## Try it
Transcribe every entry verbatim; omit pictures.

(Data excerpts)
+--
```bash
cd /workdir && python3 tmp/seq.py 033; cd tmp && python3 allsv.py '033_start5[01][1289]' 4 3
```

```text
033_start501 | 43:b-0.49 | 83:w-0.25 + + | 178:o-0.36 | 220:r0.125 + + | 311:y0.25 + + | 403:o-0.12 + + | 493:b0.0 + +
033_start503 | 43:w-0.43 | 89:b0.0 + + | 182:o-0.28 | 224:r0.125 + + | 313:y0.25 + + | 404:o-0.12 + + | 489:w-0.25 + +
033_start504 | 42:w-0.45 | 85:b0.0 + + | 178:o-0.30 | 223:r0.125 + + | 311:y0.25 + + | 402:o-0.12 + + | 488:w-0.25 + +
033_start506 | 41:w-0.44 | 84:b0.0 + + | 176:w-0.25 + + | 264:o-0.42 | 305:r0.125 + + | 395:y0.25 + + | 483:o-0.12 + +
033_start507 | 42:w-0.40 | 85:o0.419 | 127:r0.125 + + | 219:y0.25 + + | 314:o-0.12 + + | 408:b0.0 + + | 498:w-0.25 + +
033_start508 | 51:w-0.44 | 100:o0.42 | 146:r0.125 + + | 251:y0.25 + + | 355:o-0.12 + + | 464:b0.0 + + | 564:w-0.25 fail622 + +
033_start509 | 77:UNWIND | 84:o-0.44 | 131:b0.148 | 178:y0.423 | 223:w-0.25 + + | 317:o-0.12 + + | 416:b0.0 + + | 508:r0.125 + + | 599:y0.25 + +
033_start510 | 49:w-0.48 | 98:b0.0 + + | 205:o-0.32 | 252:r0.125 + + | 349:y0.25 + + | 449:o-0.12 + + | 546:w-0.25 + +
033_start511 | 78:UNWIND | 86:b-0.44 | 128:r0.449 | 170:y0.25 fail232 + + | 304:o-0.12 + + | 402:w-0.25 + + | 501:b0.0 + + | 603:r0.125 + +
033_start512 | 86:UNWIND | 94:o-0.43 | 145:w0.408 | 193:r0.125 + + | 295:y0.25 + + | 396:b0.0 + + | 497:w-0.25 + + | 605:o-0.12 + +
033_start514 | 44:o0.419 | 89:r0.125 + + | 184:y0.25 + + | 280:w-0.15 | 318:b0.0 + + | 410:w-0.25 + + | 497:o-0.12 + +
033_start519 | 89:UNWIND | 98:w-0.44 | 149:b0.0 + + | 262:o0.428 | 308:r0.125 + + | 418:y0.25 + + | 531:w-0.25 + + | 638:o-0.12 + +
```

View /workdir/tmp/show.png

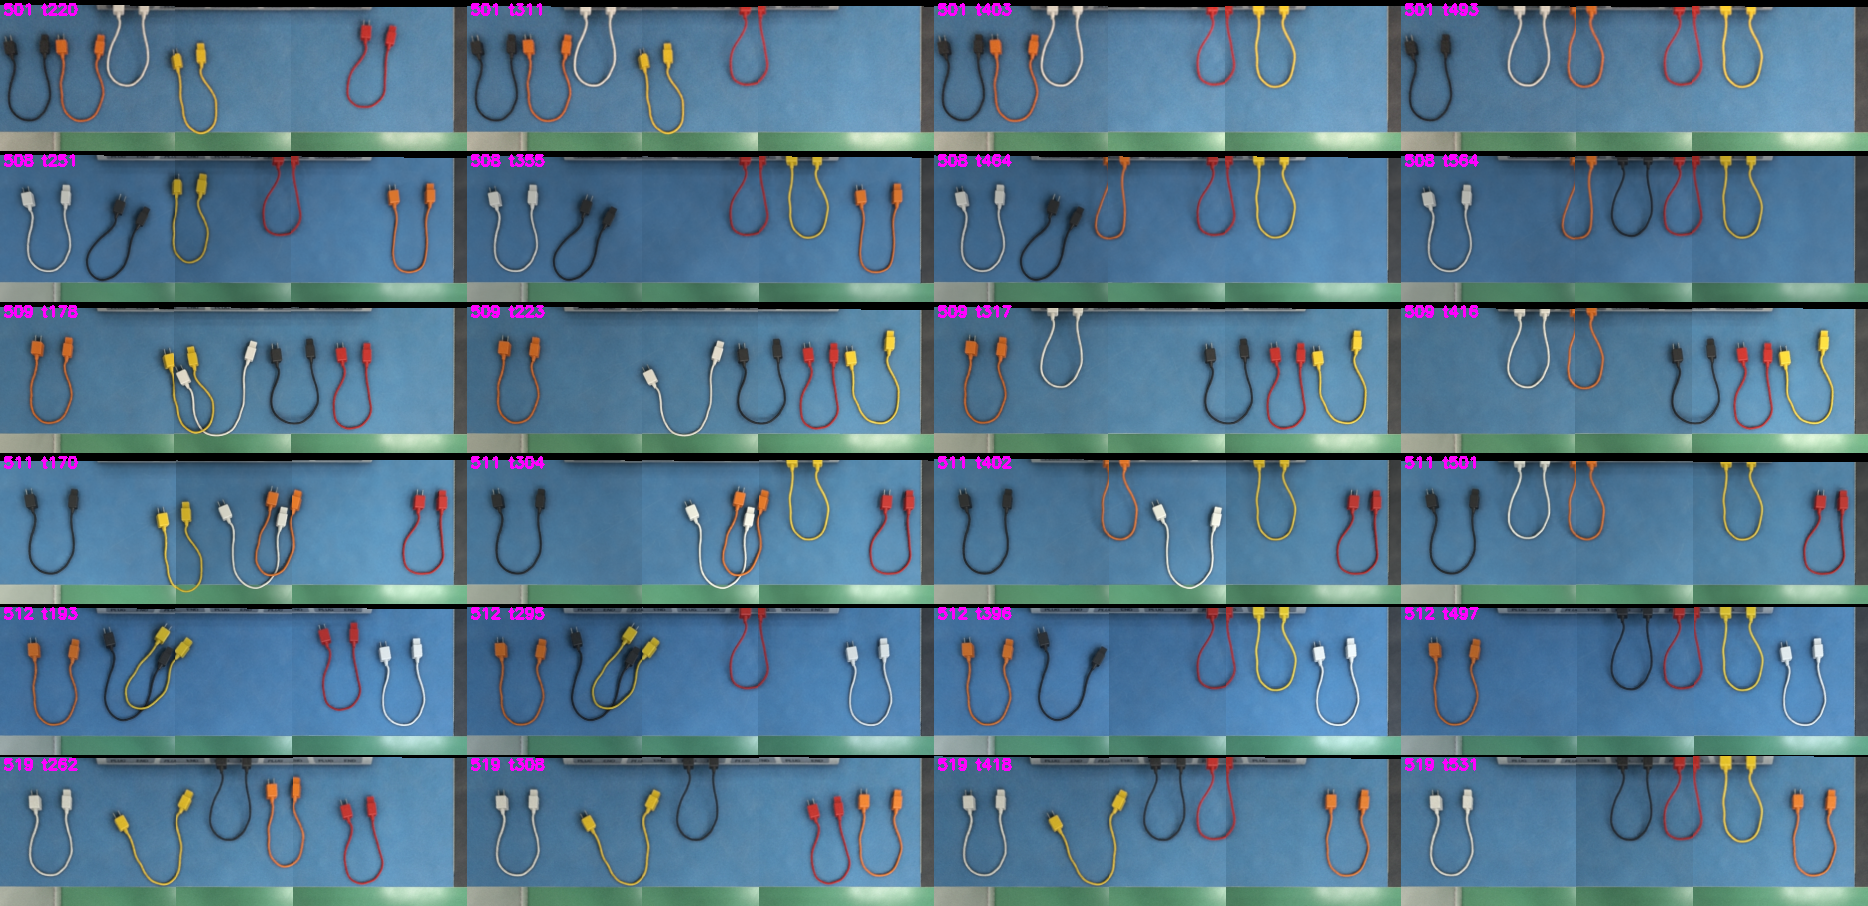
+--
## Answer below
```bash
cd /workdir && python3 tmp/seq.py 033; cd tmp && python3 allsv.py '033_start5[01][1289]' 4 3
```

```text
033_start501 | 43:b-0.49 | 83:w-0.25 + + | 178:o-0.36 | 220:r0.125 + + | 311:y0.25 + + | 403:o-0.12 + + | 493:b0.0 + +
033_start503 | 43:w-0.43 | 89:b0.0 + + | 182:o-0.28 | 224:r0.125 + + | 313:y0.25 + + | 404:o-0.12 + + | 489:w-0.25 + +
033_start504 | 42:w-0.45 | 85:b0.0 + + | 178:o-0.30 | 223:r0.125 + + | 311:y0.25 + + | 402:o-0.12 + + | 488:w-0.25 + +
033_start506 | 41:w-0.44 | 84:b0.0 + + | 176:w-0.25 + + | 264:o-0.42 | 305:r0.125 + + | 395:y0.25 + + | 483:o-0.12 + +
033_start507 | 42:w-0.40 | 85:o0.419 | 127:r0.125 + + | 219:y0.25 + + | 314:o-0.12 + + | 408:b0.0 + + | 498:w-0.25 + +
033_start508 | 51:w-0.44 | 100:o0.42 | 146:r0.125 + + | 251:y0.25 + + | 355:o-0.12 + + | 464:b0.0 + + | 564:w-0.25 fail622 + +
033_start509 | 77:UNWIND | 84:o-0.44 | 131:b0.148 | 178:y0.423 | 223:w-0.25 + + | 317:o-0.12 + + | 416:b0.0 + + | 508:r0.125 + + | 599:y0.25 + +
033_start510 | 49:w-0.48 | 98:b0.0 + + | 205:o-0.32 | 252:r0.125 + + | 349:y0.25 + + | 449:o-0.12 + + | 546:w-0.25 + +
033_start511 | 78:UNWIND | 86:b-0.44 | 128:r0.449 | 170:y0.25 fail232 + + | 304:o-0.12 + + | 402:w-0.25 + + | 501:b0.0 + + | 603:r0.125 + +
033_start512 | 86:UNWIND | 94:o-0.43 | 145:w0.408 | 193:r0.125 + + | 295:y0.25 + + | 396:b0.0 + + | 497:w-0.25 + + | 605:o-0.12 + +
033_start514 | 44:o0.419 | 89:r0.125 + + | 184:y0.25 + + | 280:w-0.15 | 318:b0.0 + + | 410:w-0.25 + + | 497:o-0.12 + +
033_start519 | 89:UNWIND | 98:w-0.44 | 149:b0.0 + + | 262:o0.428 | 308:r0.125 + + | 418:y0.25 + + | 531:w-0.25 + + | 638:o-0.12 + +
```

View /workdir/tmp/show.png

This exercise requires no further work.